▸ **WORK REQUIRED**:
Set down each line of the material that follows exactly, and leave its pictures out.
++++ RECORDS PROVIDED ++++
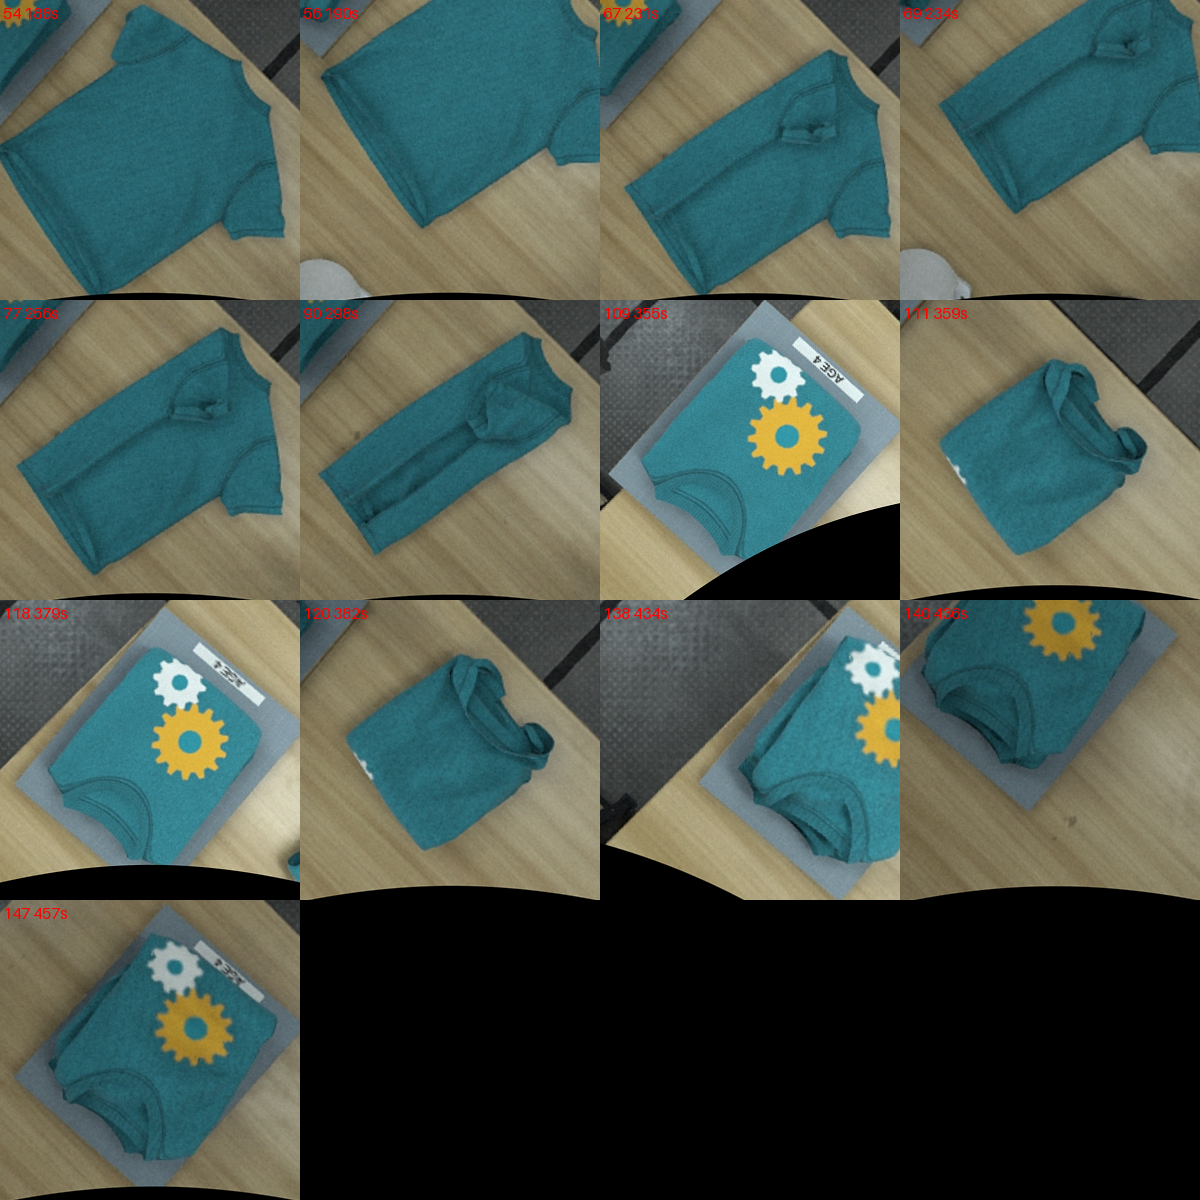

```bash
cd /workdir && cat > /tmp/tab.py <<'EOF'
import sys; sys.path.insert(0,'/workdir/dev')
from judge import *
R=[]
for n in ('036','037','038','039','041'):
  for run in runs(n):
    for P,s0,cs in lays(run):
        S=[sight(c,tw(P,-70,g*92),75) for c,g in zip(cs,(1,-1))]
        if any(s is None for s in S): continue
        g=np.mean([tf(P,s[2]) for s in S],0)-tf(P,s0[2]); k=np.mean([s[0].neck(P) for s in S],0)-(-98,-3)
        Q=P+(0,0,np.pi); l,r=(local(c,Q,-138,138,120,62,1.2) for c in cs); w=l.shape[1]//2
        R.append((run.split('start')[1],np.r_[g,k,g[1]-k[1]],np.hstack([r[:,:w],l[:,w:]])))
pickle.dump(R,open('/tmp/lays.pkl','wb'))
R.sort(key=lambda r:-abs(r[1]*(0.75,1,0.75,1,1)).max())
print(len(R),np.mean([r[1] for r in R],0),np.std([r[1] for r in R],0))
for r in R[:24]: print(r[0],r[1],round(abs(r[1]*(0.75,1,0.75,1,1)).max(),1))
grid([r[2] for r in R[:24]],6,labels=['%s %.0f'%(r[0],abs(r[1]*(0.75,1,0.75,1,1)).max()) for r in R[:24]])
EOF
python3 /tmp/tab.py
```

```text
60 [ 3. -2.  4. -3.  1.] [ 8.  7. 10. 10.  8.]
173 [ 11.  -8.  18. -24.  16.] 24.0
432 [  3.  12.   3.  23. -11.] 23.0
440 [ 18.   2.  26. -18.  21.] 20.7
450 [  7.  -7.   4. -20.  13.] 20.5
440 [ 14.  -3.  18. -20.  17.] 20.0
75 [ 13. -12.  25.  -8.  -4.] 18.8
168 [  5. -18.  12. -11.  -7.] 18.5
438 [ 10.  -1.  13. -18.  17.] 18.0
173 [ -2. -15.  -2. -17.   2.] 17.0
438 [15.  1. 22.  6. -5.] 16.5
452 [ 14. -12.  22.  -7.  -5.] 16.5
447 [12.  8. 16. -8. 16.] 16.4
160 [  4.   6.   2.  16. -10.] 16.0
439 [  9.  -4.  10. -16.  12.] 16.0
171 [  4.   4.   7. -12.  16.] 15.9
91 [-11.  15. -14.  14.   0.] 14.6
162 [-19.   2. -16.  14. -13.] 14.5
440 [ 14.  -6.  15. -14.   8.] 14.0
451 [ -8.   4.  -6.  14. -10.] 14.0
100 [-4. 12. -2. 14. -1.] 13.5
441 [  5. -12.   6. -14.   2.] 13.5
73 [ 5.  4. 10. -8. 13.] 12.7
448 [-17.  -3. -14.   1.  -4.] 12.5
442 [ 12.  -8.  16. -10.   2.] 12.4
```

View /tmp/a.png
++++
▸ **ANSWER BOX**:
```bash
cd /workdir && cat > /tmp/tab.py <<'EOF'
import sys; sys.path.insert(0,'/workdir/dev')
from judge import *
R=[]
for n in ('036','037','038','039','041'):
  for run in runs(n):
    for P,s0,cs in lays(run):
        S=[sight(c,tw(P,-70,g*92),75) for c,g in zip(cs,(1,-1))]
        if any(s is None for s in S): continue
        g=np.mean([tf(P,s[2]) for s in S],0)-tf(P,s0[2]); k=np.mean([s[0].neck(P) for s in S],0)-(-98,-3)
        Q=P+(0,0,np.pi); l,r=(local(c,Q,-138,138,120,62,1.2) for c in cs); w=l.shape[1]//2
        R.append((run.split('start')[1],np.r_[g,k,g[1]-k[1]],np.hstack([r[:,:w],l[:,w:]])))
pickle.dump(R,open('/tmp/lays.pkl','wb'))
R.sort(key=lambda r:-abs(r[1]*(0.75,1,0.75,1,1)).max())
print(len(R),np.mean([r[1] for r in R],0),np.std([r[1] for r in R],0))
for r in R[:24]: print(r[0],r[1],round(abs(r[1]*(0.75,1,0.75,1,1)).max(),1))
grid([r[2] for r in R[:24]],6,labels=['%s %.0f'%(r[0],abs(r[1]*(0.75,1,0.75,1,1)).max()) for r in R[:24]])
EOF
python3 /tmp/tab.py
```

```text
60 [ 3. -2.  4. -3.  1.] [ 8.  7. 10. 10.  8.]
173 [ 11.  -8.  18. -24.  16.] 24.0
432 [  3.  12.   3.  23. -11.] 23.0
440 [ 18.   2.  26. -18.  21.] 20.7
450 [  7.  -7.   4. -20.  13.] 20.5
440 [ 14.  -3.  18. -20.  17.] 20.0
75 [ 13. -12.  25.  -8.  -4.] 18.8
168 [  5. -18.  12. -11.  -7.] 18.5
438 [ 10.  -1.  13. -18.  17.] 18.0
173 [ -2. -15.  -2. -17.   2.] 17.0
438 [15.  1. 22.  6. -5.] 16.5
452 [ 14. -12.  22.  -7.  -5.] 16.5
447 [12.  8. 16. -8. 16.] 16.4
160 [  4.   6.   2.  16. -10.] 16.0
439 [  9.  -4.  10. -16.  12.] 16.0
171 [  4.   4.   7. -12.  16.] 15.9
91 [-11.  15. -14.  14.   0.] 14.6
162 [-19.   2. -16.  14. -13.] 14.5
440 [ 14.  -6.  15. -14.   8.] 14.0
451 [ -8.   4.  -6.  14. -10.] 14.0
100 [-4. 12. -2. 14. -1.] 13.5
441 [  5. -12.   6. -14.   2.] 13.5
73 [ 5.  4. 10. -8. 13.] 12.7
448 [-17.  -3. -14.   1.  -4.] 12.5
442 [ 12.  -8.  16. -10.   2.] 12.4
```

View /tmp/a.png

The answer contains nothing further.